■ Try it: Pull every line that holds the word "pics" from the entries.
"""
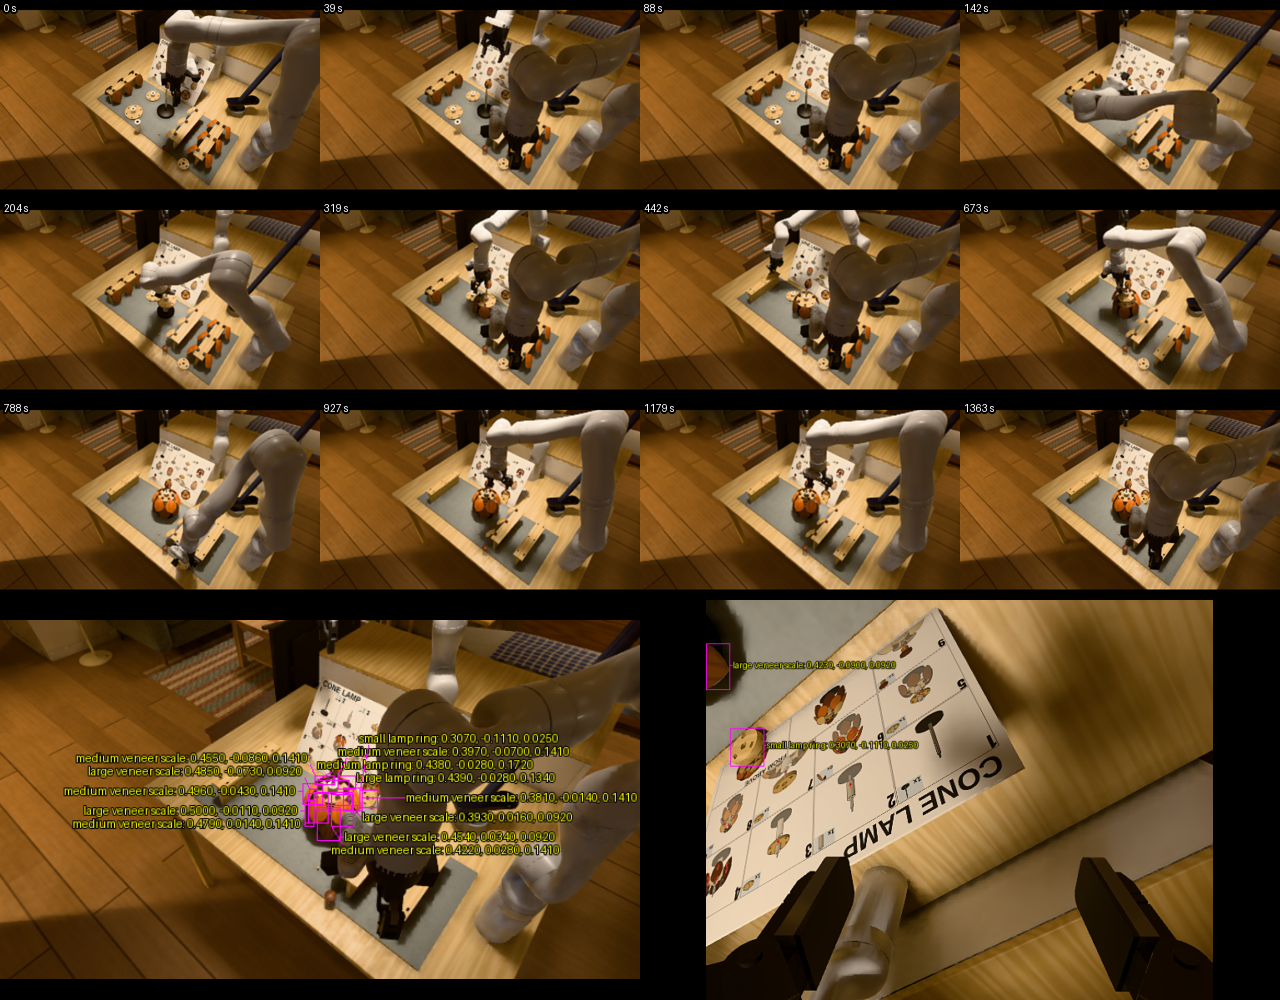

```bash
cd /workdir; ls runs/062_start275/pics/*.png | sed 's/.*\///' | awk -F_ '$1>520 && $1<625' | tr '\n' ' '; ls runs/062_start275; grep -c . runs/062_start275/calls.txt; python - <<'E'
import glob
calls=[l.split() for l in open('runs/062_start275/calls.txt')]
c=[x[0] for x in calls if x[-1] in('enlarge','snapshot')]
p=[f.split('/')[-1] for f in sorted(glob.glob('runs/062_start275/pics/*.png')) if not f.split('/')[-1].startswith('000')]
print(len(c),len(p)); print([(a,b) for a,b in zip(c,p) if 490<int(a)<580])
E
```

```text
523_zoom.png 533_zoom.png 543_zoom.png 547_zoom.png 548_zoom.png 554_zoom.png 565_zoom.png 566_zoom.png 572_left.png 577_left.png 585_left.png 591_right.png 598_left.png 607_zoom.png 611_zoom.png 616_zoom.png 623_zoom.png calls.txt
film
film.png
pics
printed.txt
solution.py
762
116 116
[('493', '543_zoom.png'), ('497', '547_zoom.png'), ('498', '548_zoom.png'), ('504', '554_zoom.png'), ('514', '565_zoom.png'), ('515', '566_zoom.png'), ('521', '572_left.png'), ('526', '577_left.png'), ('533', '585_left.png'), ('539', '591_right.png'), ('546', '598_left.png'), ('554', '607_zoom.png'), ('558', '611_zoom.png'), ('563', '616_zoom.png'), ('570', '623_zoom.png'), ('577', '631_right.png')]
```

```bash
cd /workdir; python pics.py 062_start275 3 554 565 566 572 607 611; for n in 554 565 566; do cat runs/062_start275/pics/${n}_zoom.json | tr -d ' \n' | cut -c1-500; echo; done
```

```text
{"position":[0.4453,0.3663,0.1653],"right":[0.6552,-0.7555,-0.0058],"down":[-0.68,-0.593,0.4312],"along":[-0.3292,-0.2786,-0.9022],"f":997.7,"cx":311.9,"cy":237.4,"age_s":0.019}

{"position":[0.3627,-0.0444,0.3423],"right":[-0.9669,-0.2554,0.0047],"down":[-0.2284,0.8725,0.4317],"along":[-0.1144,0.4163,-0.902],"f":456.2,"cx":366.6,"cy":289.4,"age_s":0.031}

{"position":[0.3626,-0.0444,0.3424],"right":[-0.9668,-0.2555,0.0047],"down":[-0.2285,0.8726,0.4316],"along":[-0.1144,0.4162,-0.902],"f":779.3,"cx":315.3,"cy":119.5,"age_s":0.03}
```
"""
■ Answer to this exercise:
cd /workdir; ls runs/062_start275/pics/*.png | sed 's/.*\///' | awk -F_ '$1>520 && $1<625' | tr '\n' ' '; ls runs/062_start275; grep -c . runs/062_start275/calls.txt; python - <<'E'
p=[f.split('/')[-1] for f in sorted(glob.glob('runs/062_start275/pics/*.png')) if not f.split('/')[-1].startswith('000')]
pics
cd /workdir; python pics.py 062_start275 3 554 565 566 572 607 611; for n in 554 565 566; do cat runs/062_start275/pics/${n}_zoom.json | tr -d ' \n' | cut -c1-500; echo; done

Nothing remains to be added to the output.